実際に社会保険労務士試験の第40回社会保険労務士試験の午前の選択問題の〔問2〕労働者災害補償保険法では、

↓↓↓ここから平成20年本試験問題です。↓↓↓

業務災害とは、労働者の業務上の負傷、疾病、障害又は死亡をいい、このうち疾病については、労働基準法施行規則別表第1の2に掲げられている。同表第9号の「その他業務に起因することの明らかな疾病」については、業務災害と扱われるが、このためには業務と疾病の間に相当因果関係がなければならない。例えば、過労死等に関し、平成13年12月には、脳血管疾患及び虚血性心疾患等(負傷に起因するものを除く)の認定基準について、厚生労働省労働基準局長から都道府県労働局長あてに通達されている。また、精神障害等に関しては、平成11年9月に、心理的負荷による精神障害等に係る業務上外の判断指針について、労働省労働基準局長(現厚生労働省労働基準局長)から都道府県労働基準局長(現都道府県労働局長)あてに通達されている。

↑↑↑ここまで平成20年本試験問題でした。↑↑↑

という午前の選択試験問題で出題されています。

この中で、「認定基準」という単語が選択肢Cとして出題されていました。この「認定基準」が業務遂行性と業務起因性の二つを総合判断して認められることになるのです。

今回のEは、派遣先事業主の支配下にある場合には、に続く言葉ですので「業務遂行性」が働きますね。

もう一度説明しますよ。

業務遂行性→労働者が労働契約に基づいて事業主の支配下にある状態で、命じられた業務に従事しようという意思行動性。

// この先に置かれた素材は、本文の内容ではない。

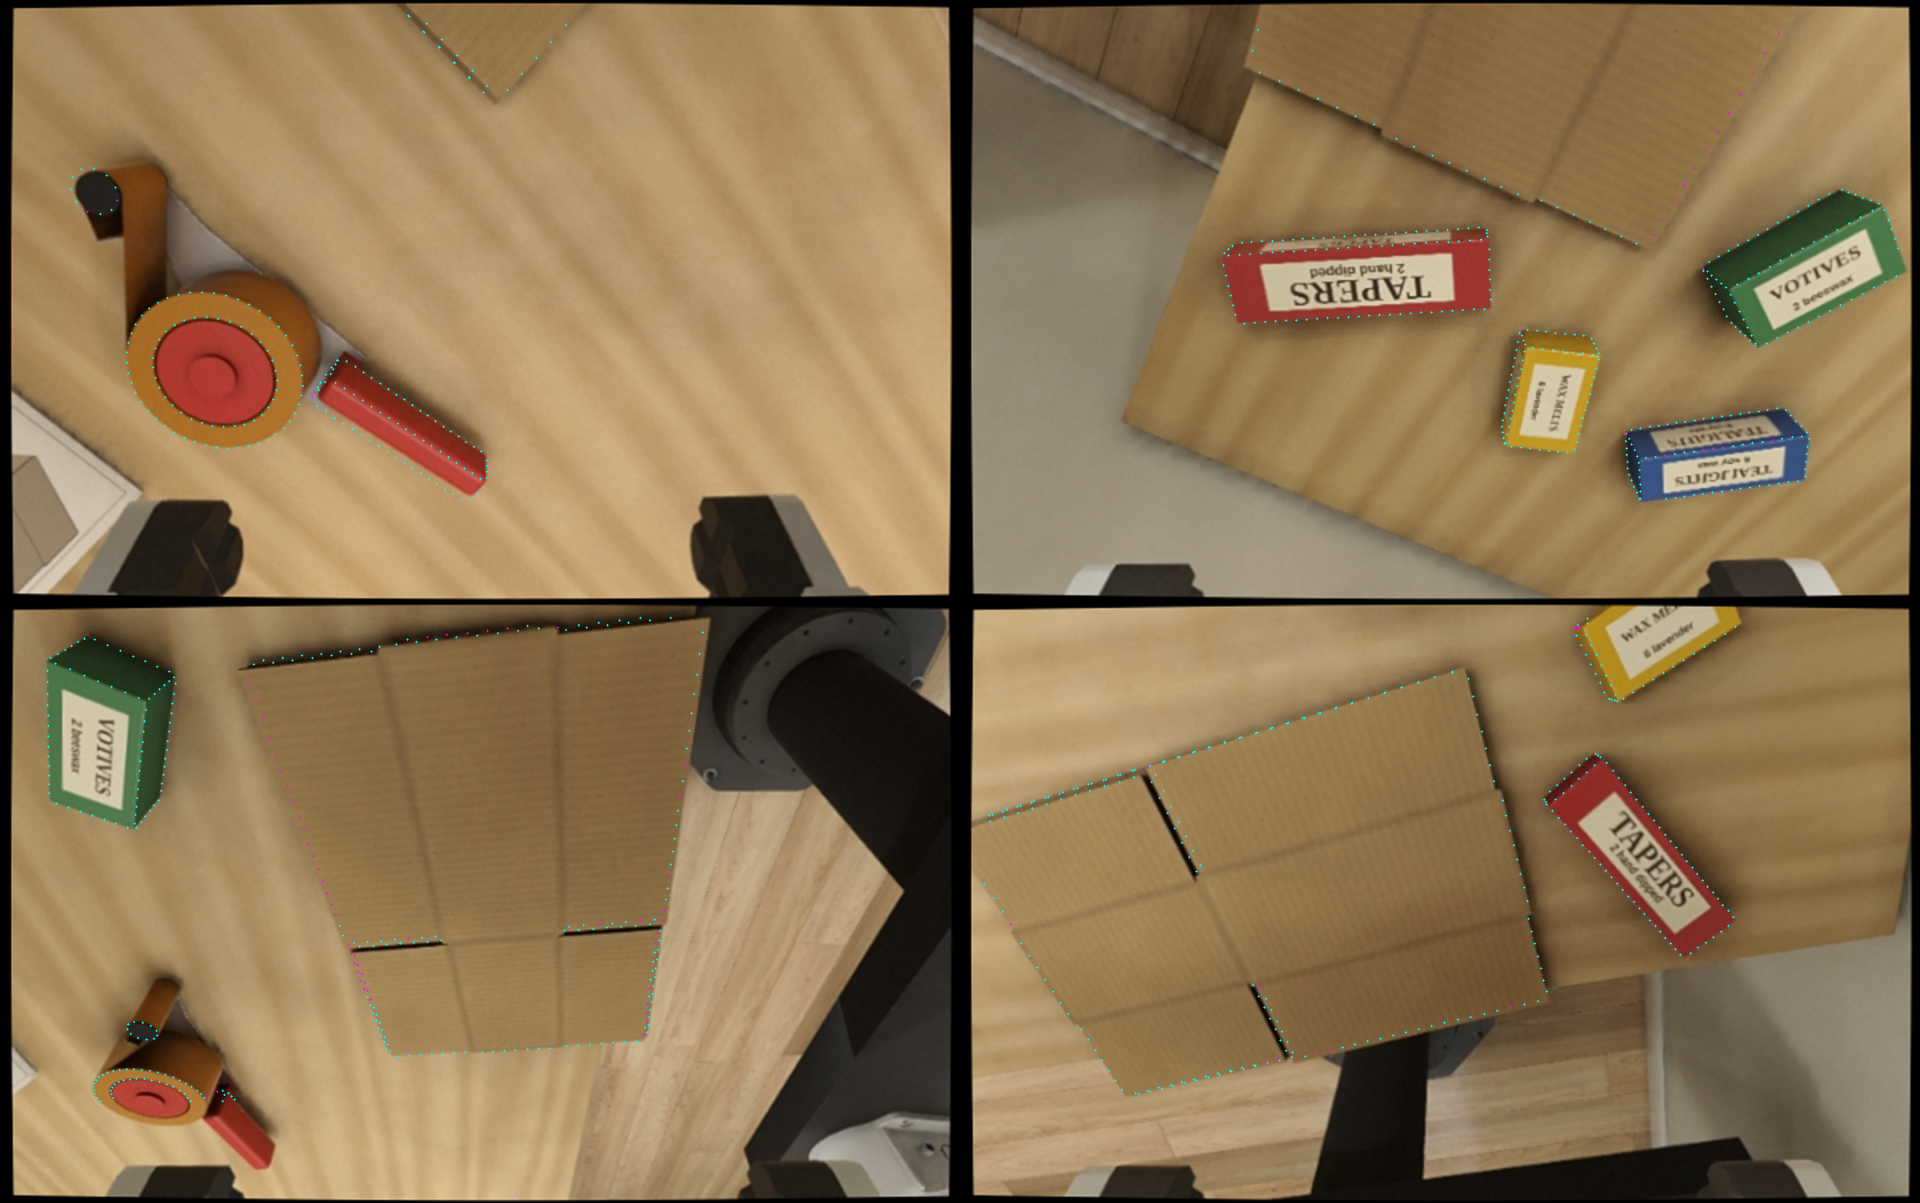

業務起因性→業務に内在している危険有害性が現実化したと経験則上認められること。

というのが、それぞれ「業務遂行性」と「業務起因性」の意味ですから、今回のEの空欄は「派遣先事業主の支配下にある場合には」に続く言葉ですから、「業務遂行性」になりますよね。

とにかく、合格をねらうレベルならば、今回の労働者災害補償保険法に関しては、「5点満点」を本試験当日には確実にとってほしいと思うレベルの問題でした。